Никогда из доброй сотни сабельных поединков судьба не посылала Рубану противника сильнее; наверное, не хотела досрочно прерывать жизнь казака. Но сейчас - шансы уравнялись со вспышкой Болеславовой ярости, и хотя два мальпаре окрасили казацкой кровью бедро и предплечье, Рубан контролировал бой.
Удары следовали один за другим, сильные, сокрушительные, злые, недостаточно простые, не увязанные в каскады, так что Рубан успевал сначала просто парировать, а затем, трижды, отвечать резкими и короткими, без замаха, ударами по предплечью и касательно, самым кончиком сабли, вниз по груди.
Кодебский отпрянул, схватился левой рукой за грудь и опять выругался; и в этот момент Рубан, полушагом сократив дистанцию, повторил свой первый эффективный удар: показ в пятую с переводом на правый бок. Но ударил чуть-чуть медленнее, чуть демонстративнее, так что Болеслав, оборвав проклятие, только показал подъем клинка в пятую и тут же по дуге крутнул гарду вниз-вправо, принимая паре в третьей позиции. И - сразу же, автоматично, бросил клинок вперед, в прямой рипост, но Рубан кругом-три перехватил и удержал саблю в оппозиции; оба рванулись вперед, но Рубан - только корпусом, а рука, будто обретя самостоятельность, отстала. И прежде чем Кодебский среагировал, прежде чем осознал, что его сабля, выйдя из оппозиции, окажется в пустом пространстве за спиною противника, клинок Рубана скользнул вдоль руки Болеслава на выигранные полметра и рассек стройную шею.
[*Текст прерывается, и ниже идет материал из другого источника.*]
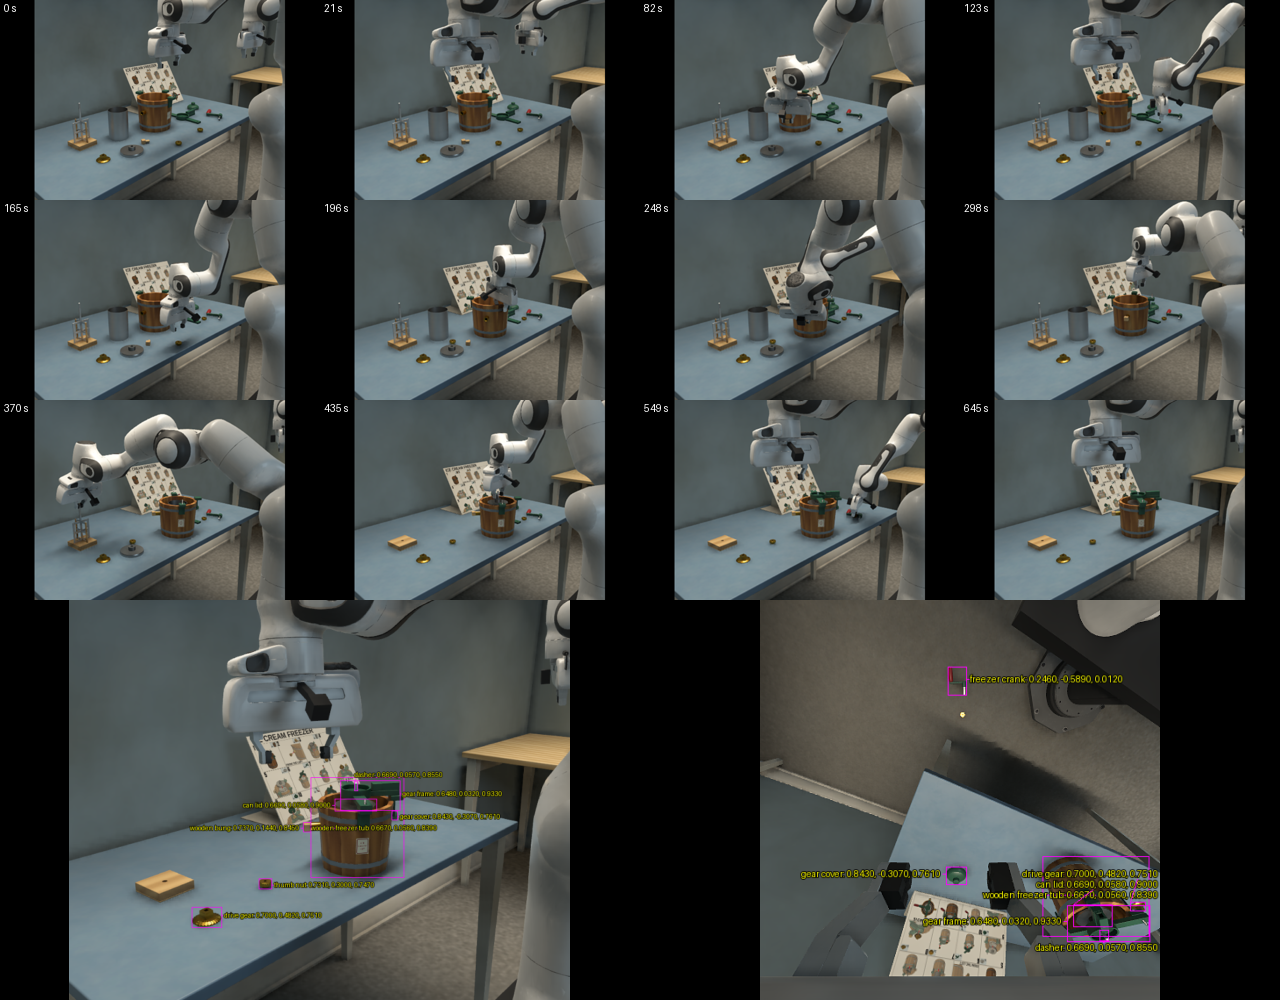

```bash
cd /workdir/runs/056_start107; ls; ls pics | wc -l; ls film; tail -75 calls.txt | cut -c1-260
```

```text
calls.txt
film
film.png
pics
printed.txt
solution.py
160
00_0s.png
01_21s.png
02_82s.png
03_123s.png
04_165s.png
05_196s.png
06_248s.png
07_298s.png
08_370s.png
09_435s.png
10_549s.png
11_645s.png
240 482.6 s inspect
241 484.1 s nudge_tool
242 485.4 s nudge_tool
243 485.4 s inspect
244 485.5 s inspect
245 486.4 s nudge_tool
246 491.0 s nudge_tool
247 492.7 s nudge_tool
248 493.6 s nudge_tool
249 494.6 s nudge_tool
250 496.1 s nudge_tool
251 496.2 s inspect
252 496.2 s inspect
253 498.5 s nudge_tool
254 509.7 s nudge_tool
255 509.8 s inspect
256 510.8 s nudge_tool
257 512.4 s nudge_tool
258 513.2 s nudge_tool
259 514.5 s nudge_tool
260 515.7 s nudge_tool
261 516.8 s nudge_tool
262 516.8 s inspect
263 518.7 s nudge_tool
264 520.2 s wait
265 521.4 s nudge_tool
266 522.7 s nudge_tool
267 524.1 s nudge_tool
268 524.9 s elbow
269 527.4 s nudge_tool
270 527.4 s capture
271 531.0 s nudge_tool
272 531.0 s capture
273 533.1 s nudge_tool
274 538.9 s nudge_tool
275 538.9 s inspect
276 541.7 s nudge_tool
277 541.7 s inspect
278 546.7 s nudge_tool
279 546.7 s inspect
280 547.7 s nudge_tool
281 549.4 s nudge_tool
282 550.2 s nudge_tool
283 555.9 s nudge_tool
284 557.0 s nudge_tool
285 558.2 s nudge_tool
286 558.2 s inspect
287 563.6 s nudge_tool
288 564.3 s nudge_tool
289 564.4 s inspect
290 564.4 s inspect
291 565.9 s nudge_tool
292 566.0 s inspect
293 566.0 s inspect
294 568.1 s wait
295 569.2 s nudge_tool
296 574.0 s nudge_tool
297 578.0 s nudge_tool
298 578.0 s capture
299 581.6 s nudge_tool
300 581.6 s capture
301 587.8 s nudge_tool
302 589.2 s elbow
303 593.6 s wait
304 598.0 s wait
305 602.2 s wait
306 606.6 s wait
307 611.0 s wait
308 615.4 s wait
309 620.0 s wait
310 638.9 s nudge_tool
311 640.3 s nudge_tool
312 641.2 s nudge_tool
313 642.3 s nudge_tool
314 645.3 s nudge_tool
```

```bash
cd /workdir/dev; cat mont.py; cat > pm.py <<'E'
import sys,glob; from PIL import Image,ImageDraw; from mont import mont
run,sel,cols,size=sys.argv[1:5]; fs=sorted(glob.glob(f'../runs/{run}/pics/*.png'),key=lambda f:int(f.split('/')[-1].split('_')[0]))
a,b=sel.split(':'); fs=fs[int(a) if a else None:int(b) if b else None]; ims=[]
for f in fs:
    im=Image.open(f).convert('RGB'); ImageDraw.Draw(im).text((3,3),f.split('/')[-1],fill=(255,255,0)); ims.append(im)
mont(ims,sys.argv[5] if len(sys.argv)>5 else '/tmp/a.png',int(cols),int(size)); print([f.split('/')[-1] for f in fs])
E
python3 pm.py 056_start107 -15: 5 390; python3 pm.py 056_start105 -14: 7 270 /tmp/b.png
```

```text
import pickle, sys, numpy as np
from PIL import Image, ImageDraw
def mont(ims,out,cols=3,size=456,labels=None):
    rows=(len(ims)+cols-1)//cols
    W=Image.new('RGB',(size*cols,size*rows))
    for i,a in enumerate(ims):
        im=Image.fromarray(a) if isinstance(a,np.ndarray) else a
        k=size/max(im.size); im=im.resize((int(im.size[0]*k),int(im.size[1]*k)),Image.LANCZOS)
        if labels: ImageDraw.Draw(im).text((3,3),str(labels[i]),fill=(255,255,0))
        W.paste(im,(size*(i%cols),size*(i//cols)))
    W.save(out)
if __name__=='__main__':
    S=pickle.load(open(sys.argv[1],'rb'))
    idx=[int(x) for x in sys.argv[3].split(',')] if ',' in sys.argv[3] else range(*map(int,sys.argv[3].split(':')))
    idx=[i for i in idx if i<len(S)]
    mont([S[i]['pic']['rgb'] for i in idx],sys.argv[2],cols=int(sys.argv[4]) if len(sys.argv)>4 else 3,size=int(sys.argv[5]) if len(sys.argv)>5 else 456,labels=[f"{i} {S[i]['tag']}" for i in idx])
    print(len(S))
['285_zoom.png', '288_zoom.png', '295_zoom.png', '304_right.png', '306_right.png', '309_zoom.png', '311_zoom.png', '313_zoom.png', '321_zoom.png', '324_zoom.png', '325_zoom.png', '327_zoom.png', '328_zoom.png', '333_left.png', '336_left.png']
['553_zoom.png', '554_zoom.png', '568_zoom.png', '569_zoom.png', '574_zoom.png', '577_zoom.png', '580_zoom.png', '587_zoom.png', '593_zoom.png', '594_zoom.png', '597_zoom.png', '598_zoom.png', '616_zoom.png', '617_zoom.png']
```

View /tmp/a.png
Еще пару секунд ни секунданты, ни, кажется, сам Кодебский не понимали, что все закончено: Рубан, отступая, парировал пять ударов, и только шестой пал в пустоту и угас.
Кодебский выпустил саблю и со странным мычанием схватился обеими руками за шею, будто пытаясь зажать рассеченную сонную артерию. Но кровь толчками выбиралась сквозь пальцы, и как много ее было, крови.
Раскачиваясь все сильнее, Кодебский стоял, уставя темные, без зрачков, страшные глаза на Дмитрия Алексеевича, а потом обмяк и свалился на руки секундантов.
Подбежали и свои. Артамонов, сосед, набросил на подрагивающие от напряжения плечи теплую волчью шубу, что-то говорили, со страхом - а может, и жалостью, - поглядывая на коченеющего меж склоненными однополчанами гусара, и с тревожным изумлением - на Рубана.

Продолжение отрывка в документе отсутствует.